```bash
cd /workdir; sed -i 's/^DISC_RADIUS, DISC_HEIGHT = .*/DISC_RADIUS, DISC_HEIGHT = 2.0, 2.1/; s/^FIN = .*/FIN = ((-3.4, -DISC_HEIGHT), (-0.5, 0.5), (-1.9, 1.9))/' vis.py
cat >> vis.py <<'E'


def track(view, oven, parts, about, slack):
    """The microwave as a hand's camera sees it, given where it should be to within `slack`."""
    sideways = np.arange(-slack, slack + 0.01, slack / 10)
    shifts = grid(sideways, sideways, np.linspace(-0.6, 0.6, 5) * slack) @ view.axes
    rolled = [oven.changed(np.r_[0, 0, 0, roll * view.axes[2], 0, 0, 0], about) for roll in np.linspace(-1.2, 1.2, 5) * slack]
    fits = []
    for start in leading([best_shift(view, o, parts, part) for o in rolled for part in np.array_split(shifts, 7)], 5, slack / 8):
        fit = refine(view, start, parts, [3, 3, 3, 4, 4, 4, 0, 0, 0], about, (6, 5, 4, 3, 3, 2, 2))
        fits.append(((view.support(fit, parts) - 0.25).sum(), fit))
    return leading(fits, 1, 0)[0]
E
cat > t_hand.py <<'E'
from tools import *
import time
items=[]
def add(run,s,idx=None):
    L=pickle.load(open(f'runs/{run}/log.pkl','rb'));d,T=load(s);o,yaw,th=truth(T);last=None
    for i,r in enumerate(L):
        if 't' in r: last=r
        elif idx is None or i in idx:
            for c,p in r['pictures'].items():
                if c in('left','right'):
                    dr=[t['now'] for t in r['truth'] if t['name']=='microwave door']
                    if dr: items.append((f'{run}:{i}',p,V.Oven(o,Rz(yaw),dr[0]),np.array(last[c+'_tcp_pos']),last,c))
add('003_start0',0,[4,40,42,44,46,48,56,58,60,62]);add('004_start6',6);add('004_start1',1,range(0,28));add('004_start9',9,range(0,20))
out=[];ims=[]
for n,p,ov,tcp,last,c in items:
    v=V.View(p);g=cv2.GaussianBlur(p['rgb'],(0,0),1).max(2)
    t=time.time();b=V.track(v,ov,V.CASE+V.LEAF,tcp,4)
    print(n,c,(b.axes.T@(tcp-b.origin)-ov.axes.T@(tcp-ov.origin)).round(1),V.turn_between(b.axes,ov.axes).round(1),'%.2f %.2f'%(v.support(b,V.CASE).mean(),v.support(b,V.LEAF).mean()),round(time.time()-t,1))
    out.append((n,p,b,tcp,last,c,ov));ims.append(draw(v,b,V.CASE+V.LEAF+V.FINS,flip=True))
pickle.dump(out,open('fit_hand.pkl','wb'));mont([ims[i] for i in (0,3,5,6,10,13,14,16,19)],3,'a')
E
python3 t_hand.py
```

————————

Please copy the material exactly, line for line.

```bash
cd /workdir; sed -i 's/^DISC_RADIUS, DISC_HEIGHT = .*/DISC_RADIUS, DISC_HEIGHT = 2.0, 2.1/; s/^FIN = .*/FIN = ((-3.4, -DISC_HEIGHT), (-0.5, 0.5), (-1.9, 1.9))/' vis.py
cat >> vis.py <<'E'


def track(view, oven, parts, about, slack):
    """The microwave as a hand's camera sees it, given where it should be to within `slack`."""
    sideways = np.arange(-slack, slack + 0.01, slack / 10)
    shifts = grid(sideways, sideways, np.linspace(-0.6, 0.6, 5) * slack) @ view.axes
    rolled = [oven.changed(np.r_[0, 0, 0, roll * view.axes[2], 0, 0, 0], about) for roll in np.linspace(-1.2, 1.2, 5) * slack]
    fits = []
    for start in leading([best_shift(view, o, parts, part) for o in rolled for part in np.array_split(shifts, 7)], 5, slack / 8):
        fit = refine(view, start, parts, [3, 3, 3, 4, 4, 4, 0, 0, 0], about, (6, 5, 4, 3, 3, 2, 2))
        fits.append(((view.support(fit, parts) - 0.25).sum(), fit))
    return leading(fits, 1, 0)[0]
E
cat > t_hand.py <<'E'
from tools import *
import time
items=[]
def add(run,s,idx=None):
    L=pickle.load(open(f'runs/{run}/log.pkl','rb'));d,T=load(s);o,yaw,th=truth(T);last=None
    for i,r in enumerate(L):
        if 't' in r: last=r
        elif idx is None or i in idx:
            for c,p in r['pictures'].items():
                if c in('left','right'):
                    dr=[t['now'] for t in r['truth'] if t['name']=='microwave door']
                    if dr: items.append((f'{run}:{i}',p,V.Oven(o,Rz(yaw),dr[0]),np.array(last[c+'_tcp_pos']),last,c))
add('003_start0',0,[4,40,42,44,46,48,56,58,60,62]);add('004_start6',6);add('004_start1',1,range(0,28));add('004_start9',9,range(0,20))
out=[];ims=[]
for n,p,ov,tcp,last,c in items:
    v=V.View(p);g=cv2.GaussianBlur(p['rgb'],(0,0),1).max(2)
    t=time.time();b=V.track(v,ov,V.CASE+V.LEAF,tcp,4)
    print(n,c,(b.axes.T@(tcp-b.origin)-ov.axes.T@(tcp-ov.origin)).round(1),V.turn_between(b.axes,ov.axes).round(1),'%.2f %.2f'%(v.support(b,V.CASE).mean(),v.support(b,V.LEAF).mean()),round(time.time()-t,1))
    out.append((n,p,b,tcp,last,c,ov));ims.append(draw(v,b,V.CASE+V.LEAF+V.FINS,flip=True))
pickle.dump(out,open('fit_hand.pkl','wb'));mont([ims[i] for i in (0,3,5,6,10,13,14,16,19)],3,'a')
E
python3 t_hand.py
```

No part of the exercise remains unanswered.